— Tu trouves ? Moi j’haïs ça, j’me sens dégueue.
— On devrait pas se sentir dégueue. Ça fait partie de nous, non ? d’être liquides et sécrétions.
— Bon bon bon.
— Quoi ? C’est vrai, non ? On peut pas changer ça.
— Ça peut quand même m’énerver.
— Ça sert à quoi ?
— J’sais pas. Je m’en fous un peu, honnêtement. Tant mieux pour toi si ça t’aide, d’être fataliste…
— ben là, fataliste…
— Moi, j’voulais juste dire que j’trouve c’est inconfortable d’être plein d’sueur dégueulasse, j’vois pas comment j’pourrais aimer ça.
— Mais tu pourrais mieux le supporter en te disant que tu dois être ça. Comment t’en parles, t’aimerais que ça existe juste pas ; tu voudrais être — tu voudrais choisir — autre chose qu’un corps qui ruisselle d’eau ou de sang… Mais c’est ce que t’es, entre autres : de l’eau, du sang. Dans le sens que tu peux pas changer ça, non ? On peut pas, non ? Pas ces trucs-là, messemble… Faut qu’on arrête de pas aimer des trucs qui existent malgré nous, pis plutôt les aimer pour en faire des choses puissantes ! Y’é là, le choix ; choisir de jouir de jambes, mettons, plus faibles que les autres ; choisir de jouir de voler ; choisir de jouir de tes yeux ; ça te rend toi…
— tss…
— Si on s’y consacre, on découvre que ça peut être tellement efficace, que c’est pas des tares ! Ces « défauts »-là font de nous des gens uniques, j’pense, j’me dis, c’est des expériences inédites, personnelles et fortes, créatrices ! Toi tu penses que suer, ça rend ton corps défectueux, alors qu’au contraire, ça le rendre vivant et capable, propre à toi ! On peut-tu en—
— Voyons, ça va ? choisir pour moi ce que j’pense ! J’me sens juste inconfortable, avec toute cette sueur-là, arrête ! J’peux-tu juste dire ça ? On peut-tu s’en tenir à ça ? Est-ce que je peux être insatisfaite, rêver d’une vie mieux, simplement, pis être bien là-dedans, dans l’insatisfaction ? En ce moment, tu t’prends pour un orateur, c’est gossant.
Elle se tait, et moi aussi ; Europe a maintenant les pupilles qui se tordent en faisceaux orange. Souvent, ça, ça arrive quand on a raison pour elle, qu’elle le sait, qu’elle s’en trouve confuse — peut-être plus « embarrassée », mais ce n’est pas exactement ça non plus, je n’ai pas encore les bons mots pour nommer ces yeux-là.

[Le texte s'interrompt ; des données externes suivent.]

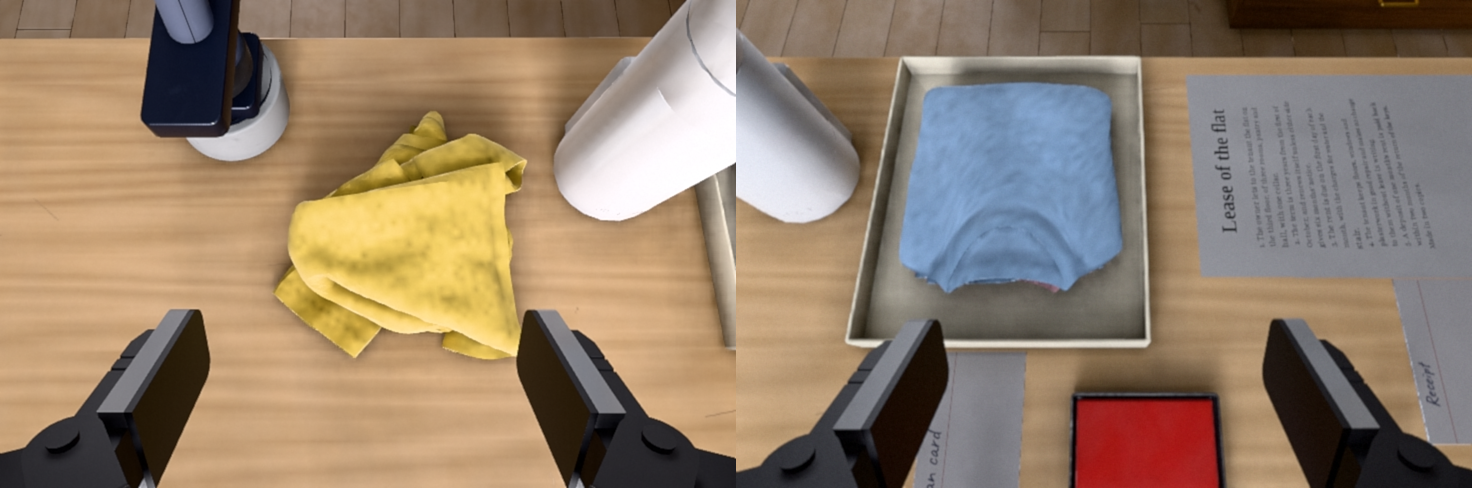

J’essaie de les comprendre, les yeux d’Europe, sans trop extrapoler ni décider pour elle, même si, au fond, c’est elle qui m’a aménagé cette place intime. Car ses yeux changent, s’expriment selon ses humeurs, qu’Europe elle-même souvent peine à comprendre. Elle agit d’instinct, qu’elle dit, avant même d’essayer de mettre des mots sur ses pensées. Alors son corps parle pour elle ; et parfois, ses yeux s’effacent tout à fait, et on sait impérieusement, lorsqu’on la connaît bien, qu’elle se sent curieuse ; et une autre fois, ses pupilles brillent d’une lueur mauve, ce qui dénote une jalousie. C’est injuste, qu’on se dit les trois avec Sarah : les autres qui la côtoient, ne serait-ce que vaguement, auront toujours une longueur d’avance sur ce qu’elle pense et sait. À moi son ami (que le terme nous appauvrit !), elle m’a demandé de tenir une sorte de registre des variations de ses yeux et de lui en faire part. Mais je dois savoir doser, je dois savoir sentir — subodorer — les bons moments pour la renseigner. Depuis qu’elle m’a aménagé cette place de confiance, souvent je me confonds dans les limites et je parle pour elle, et trop, et inadéquatement, comme ce soir, où je cherche à lui interpréter son propre sentiment, où là mes lèvres brûlent de dire j’ai raison en fin de compte, je vois tes yeux, je sais ce que ces faisceaux orange virevoltants veulent dire. Mais c’est elle qui a raison, ultimement : je n’ai pas à décider d’elle pour elle. Je le sais bien, je comprends ça ; moi non plus, je n’aime pas quand on me nomme. Et pourtant avec Europe, je le fais ; et c’est correct peut-être, parce qu’elle le veut bien, mais jusqu’à quel degré…
Ce soir, mon amie baisse les yeux. Elle sait que j’y ai vu trop de choses et elle doit être triste, d’un regard bleu presque noir et maculé ; mais elle le dérobe en le baissant, pour me le cacher sans doute, que je ne le saisisse pas.